The questions surrounding technology and contentment need considerably more attention than what I'm able to give here, but I might suggest that we've already passed the point at which technology stopped helping us. Fertility rates in Western nations fell below replacement level in the early 1970s. Since that time, our nations have been slowly dying. The population of the United States has only grown in the last decades because tens of millions of immigrants have flooded into the country, and these newcomers have higher birthrates than our native-born population. Church attendance rates have also collapsed since the early 1970s. Although numerous factors might be blamed for these trends, there can be little doubt that advances in birth control and internet pornography are contributing to the literal death of our civilization.

Is humanity even capable of being content with technological progress? Besides the Amish, what society on earth is capable of saying "no" to more technology? To refuse more technological advancement is to refuse power, wealth, and sovereignty; and the refusal of these things means social irrelevance and foreign domination. We no longer have the ability to refuse the internet without rendering ourselves social outcasts and economic exiles. Nations no longer have the ability to refuse more weapons technology without rendering themselves vulnerable to conquest and annihilation. Technology has taken control. Is contentment now possible? 
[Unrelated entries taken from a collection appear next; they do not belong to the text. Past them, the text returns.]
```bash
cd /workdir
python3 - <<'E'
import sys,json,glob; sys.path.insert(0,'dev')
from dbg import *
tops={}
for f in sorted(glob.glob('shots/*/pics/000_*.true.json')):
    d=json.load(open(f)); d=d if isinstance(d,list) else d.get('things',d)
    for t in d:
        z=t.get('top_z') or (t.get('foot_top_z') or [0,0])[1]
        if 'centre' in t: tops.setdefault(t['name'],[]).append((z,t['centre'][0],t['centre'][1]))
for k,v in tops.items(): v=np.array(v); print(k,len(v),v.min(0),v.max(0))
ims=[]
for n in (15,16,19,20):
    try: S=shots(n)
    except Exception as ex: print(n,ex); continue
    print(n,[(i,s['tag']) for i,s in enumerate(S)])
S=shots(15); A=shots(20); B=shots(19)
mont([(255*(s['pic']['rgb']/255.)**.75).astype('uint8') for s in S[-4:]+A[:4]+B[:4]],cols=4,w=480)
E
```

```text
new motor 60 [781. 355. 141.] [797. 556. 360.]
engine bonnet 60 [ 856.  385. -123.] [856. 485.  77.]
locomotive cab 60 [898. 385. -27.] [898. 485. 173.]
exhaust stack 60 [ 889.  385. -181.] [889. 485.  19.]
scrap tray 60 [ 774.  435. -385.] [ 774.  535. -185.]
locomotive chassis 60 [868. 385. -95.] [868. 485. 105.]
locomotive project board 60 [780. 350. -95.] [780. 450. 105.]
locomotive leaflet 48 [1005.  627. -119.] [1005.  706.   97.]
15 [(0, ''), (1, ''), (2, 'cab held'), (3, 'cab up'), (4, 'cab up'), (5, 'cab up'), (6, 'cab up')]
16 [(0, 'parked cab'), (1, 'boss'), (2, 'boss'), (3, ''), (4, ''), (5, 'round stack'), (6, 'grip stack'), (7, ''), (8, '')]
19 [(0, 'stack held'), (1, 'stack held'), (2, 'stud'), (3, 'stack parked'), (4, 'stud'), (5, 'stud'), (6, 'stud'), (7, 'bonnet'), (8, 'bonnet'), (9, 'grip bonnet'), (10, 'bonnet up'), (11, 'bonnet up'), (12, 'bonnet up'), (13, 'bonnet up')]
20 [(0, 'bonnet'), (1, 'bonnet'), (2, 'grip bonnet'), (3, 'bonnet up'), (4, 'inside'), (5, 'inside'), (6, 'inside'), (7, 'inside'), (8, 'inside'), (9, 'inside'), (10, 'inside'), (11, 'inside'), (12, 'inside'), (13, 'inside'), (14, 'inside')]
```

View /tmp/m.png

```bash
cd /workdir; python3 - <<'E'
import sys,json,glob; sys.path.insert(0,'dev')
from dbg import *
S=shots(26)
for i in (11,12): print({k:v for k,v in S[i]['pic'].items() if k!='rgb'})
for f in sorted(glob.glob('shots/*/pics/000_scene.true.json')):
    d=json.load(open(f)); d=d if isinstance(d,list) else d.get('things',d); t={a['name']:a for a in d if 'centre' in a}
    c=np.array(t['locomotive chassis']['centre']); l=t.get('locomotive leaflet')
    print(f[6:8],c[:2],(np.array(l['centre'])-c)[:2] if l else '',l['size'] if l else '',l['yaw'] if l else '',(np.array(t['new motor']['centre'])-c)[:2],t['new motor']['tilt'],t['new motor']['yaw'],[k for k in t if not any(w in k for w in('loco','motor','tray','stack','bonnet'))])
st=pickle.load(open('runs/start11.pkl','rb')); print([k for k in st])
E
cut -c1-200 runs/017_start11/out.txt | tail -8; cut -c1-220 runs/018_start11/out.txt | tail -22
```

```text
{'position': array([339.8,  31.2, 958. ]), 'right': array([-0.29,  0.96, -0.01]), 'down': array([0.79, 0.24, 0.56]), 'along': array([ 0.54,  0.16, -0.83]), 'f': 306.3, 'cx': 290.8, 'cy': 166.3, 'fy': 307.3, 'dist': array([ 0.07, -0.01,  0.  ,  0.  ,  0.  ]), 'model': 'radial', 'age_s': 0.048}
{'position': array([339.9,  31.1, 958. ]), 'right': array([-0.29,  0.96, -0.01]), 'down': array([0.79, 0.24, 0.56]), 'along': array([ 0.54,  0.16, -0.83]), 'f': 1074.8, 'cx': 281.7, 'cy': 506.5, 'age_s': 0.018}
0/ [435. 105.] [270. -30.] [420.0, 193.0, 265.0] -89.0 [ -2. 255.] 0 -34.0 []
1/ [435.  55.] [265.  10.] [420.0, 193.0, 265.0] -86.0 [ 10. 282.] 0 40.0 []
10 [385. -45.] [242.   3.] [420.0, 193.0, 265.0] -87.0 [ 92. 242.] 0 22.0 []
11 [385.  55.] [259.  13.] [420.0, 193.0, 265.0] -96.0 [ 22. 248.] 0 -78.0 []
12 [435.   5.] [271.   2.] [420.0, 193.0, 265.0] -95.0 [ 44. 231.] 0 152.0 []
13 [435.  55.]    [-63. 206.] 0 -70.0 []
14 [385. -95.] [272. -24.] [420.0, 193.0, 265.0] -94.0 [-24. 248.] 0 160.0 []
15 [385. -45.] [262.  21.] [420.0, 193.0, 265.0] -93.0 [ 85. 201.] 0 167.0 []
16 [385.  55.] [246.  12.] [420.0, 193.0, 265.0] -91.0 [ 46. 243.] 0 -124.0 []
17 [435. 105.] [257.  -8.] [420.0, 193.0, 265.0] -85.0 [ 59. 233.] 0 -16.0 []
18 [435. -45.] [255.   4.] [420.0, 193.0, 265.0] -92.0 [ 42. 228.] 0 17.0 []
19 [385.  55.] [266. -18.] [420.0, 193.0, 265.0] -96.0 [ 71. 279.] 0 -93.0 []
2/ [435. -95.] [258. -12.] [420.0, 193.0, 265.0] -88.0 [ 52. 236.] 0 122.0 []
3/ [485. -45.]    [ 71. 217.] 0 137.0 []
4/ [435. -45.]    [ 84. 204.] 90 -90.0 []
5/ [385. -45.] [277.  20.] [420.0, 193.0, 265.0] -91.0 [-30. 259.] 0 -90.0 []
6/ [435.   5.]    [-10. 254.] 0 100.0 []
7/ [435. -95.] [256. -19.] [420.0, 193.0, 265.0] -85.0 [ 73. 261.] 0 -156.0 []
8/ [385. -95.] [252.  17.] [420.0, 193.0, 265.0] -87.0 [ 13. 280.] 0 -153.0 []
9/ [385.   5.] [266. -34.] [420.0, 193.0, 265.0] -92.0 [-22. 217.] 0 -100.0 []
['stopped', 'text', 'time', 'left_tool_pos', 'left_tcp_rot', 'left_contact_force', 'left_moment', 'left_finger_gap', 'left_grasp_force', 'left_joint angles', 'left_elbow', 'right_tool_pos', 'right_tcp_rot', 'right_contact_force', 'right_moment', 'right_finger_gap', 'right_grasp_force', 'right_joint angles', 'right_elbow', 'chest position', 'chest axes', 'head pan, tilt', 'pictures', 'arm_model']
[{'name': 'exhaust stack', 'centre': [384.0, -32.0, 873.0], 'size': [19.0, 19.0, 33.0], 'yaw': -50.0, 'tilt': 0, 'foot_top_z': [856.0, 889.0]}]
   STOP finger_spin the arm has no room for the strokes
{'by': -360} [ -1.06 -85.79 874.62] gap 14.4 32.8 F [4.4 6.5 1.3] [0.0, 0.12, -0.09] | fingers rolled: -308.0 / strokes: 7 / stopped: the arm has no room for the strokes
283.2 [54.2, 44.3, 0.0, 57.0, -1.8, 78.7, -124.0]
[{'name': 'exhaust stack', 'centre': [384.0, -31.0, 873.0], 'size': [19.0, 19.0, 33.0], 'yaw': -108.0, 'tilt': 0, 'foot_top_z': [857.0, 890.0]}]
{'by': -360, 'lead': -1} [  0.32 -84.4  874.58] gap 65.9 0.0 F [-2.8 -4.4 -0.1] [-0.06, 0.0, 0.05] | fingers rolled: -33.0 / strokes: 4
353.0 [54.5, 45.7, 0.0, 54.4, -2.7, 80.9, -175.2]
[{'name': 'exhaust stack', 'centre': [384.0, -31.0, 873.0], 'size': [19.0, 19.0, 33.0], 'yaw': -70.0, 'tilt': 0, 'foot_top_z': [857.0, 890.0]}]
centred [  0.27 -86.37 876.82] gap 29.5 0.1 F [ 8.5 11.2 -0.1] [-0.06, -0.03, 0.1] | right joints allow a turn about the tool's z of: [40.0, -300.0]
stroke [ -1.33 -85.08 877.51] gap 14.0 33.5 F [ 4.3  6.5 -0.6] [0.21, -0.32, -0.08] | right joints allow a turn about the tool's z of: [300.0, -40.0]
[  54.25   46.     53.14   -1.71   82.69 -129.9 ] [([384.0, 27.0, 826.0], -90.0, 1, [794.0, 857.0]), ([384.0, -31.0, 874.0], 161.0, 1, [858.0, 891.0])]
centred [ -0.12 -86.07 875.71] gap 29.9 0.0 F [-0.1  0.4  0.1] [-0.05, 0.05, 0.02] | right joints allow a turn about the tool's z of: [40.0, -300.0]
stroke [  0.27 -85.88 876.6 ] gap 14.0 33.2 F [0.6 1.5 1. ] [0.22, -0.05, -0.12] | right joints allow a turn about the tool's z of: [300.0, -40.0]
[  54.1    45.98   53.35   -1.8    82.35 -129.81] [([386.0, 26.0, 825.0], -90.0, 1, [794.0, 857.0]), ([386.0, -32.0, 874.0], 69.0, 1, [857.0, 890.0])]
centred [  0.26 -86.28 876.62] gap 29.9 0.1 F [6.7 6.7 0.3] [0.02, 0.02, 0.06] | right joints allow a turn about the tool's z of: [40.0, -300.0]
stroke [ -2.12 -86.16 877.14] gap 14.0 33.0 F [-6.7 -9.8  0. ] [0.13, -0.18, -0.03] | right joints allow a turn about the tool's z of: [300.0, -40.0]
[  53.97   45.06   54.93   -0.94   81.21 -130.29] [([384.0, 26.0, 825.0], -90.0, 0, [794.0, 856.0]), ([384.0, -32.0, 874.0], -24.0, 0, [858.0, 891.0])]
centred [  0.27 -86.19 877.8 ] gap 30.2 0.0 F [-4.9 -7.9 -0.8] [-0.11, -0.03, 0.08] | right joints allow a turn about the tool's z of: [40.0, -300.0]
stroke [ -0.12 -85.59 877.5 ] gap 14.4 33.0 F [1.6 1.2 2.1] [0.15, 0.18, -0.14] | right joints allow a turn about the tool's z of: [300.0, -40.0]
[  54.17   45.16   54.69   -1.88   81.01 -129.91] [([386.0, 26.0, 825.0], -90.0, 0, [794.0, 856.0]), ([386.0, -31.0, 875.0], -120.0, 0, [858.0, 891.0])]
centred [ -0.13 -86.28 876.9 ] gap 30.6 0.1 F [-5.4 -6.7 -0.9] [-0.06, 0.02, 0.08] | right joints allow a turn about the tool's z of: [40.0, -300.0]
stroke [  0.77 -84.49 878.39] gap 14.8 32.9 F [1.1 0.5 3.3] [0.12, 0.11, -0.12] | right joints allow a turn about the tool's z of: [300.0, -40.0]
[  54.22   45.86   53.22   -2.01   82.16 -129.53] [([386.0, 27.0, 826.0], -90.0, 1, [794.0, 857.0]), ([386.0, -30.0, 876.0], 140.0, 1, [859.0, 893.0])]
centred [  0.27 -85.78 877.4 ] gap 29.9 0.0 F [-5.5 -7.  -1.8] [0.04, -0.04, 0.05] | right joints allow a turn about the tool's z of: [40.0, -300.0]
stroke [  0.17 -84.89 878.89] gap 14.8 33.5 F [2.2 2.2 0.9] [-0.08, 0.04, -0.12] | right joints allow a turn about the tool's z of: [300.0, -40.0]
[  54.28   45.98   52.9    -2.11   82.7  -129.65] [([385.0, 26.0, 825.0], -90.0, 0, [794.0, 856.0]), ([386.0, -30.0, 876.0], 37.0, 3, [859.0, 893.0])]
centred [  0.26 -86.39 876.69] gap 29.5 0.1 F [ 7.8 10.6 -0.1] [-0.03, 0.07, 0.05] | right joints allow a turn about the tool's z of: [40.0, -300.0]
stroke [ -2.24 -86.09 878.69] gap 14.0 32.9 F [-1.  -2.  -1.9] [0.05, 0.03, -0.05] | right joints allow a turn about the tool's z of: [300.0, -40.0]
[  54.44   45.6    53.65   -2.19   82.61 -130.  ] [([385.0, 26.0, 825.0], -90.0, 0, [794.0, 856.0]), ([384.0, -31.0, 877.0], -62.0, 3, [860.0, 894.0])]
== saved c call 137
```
In an era in which wealth and political power is being increasingly amassed by a few powerful corporations and people, is it even possible for individuals and small businesses to remain content without being buried by greedy ever-expanding corporations? Mammon is never content, and it sleeplessly amasses the ability to destroy those who are. Economically speaking, to be content is to be dying. 

CONTENTMENT VERSUS ANXIETY

"But seek first the kingdom of God and his righteousness, and all these things will be added to you. Therefore, do not be anxious about tomorrow, for tomorrow will be anxious for itself. Sufficient for the day is its own trouble." -Matthew 6:33-34
"Therefore, I tell you, do not be anxious about your life, what you will eat, nor about your body, what you will put on. For life is more than food, and the body more than clothing. Consider the ravens: they neither sow nor reap, they have neither storehouse nor barn, and yet God feeds them. Of how much more value are you than the birds! And which of you by being anxious can add a single hour to his span of life? If then you are not able to do as small a thing as that, why are you anxious about the rest? Consider the lilies, how they grow: they neither toil nor spin, yet I tell you, even Solomon in all his glory was not arrayed like one of these. But if God so clothes the grass, which is alive in the field today, and tomorrow is thrown into the oven, how much more will he clothe you, O you of little faith! And do not seek what you are to eat and what you are to drink, nor be worried. For all the nations of the world seek after these things, and your Father knows that you need them. Instead, seek his kingdom, and these things will be added to you. Fear not, little flock, for it is your Father's good pleasure to give you the kingdom. Sell your possessions, and give to the needy. Provide yourselves with moneybags that do not grow old, with a treasure in the heavens that does not fail, where no thief approaches and no moth destroys. For where your treasure is, there will your heart be also." -Luke 12:22-34
"Not that I am speaking of being in need, for I have learned in whatever situation I am to be content. I know how to be brought low, and I know how to abound. In any and every circumstance, I have learned the secret of facing plenty and hunger, abundance and need. I can do all things through him who strengthens me." -Philippians 4:11-13
Contentment causes anxiety. Discontent often arises from a fear that we're falling behind or not working hard enough to secure a better future. To be content is to give up defensive accumulation. God counters this fear by promising that he'll be with us and provide for us. Ultimately, we have less control over the course of life than we think we do. We might as well be content with our lot.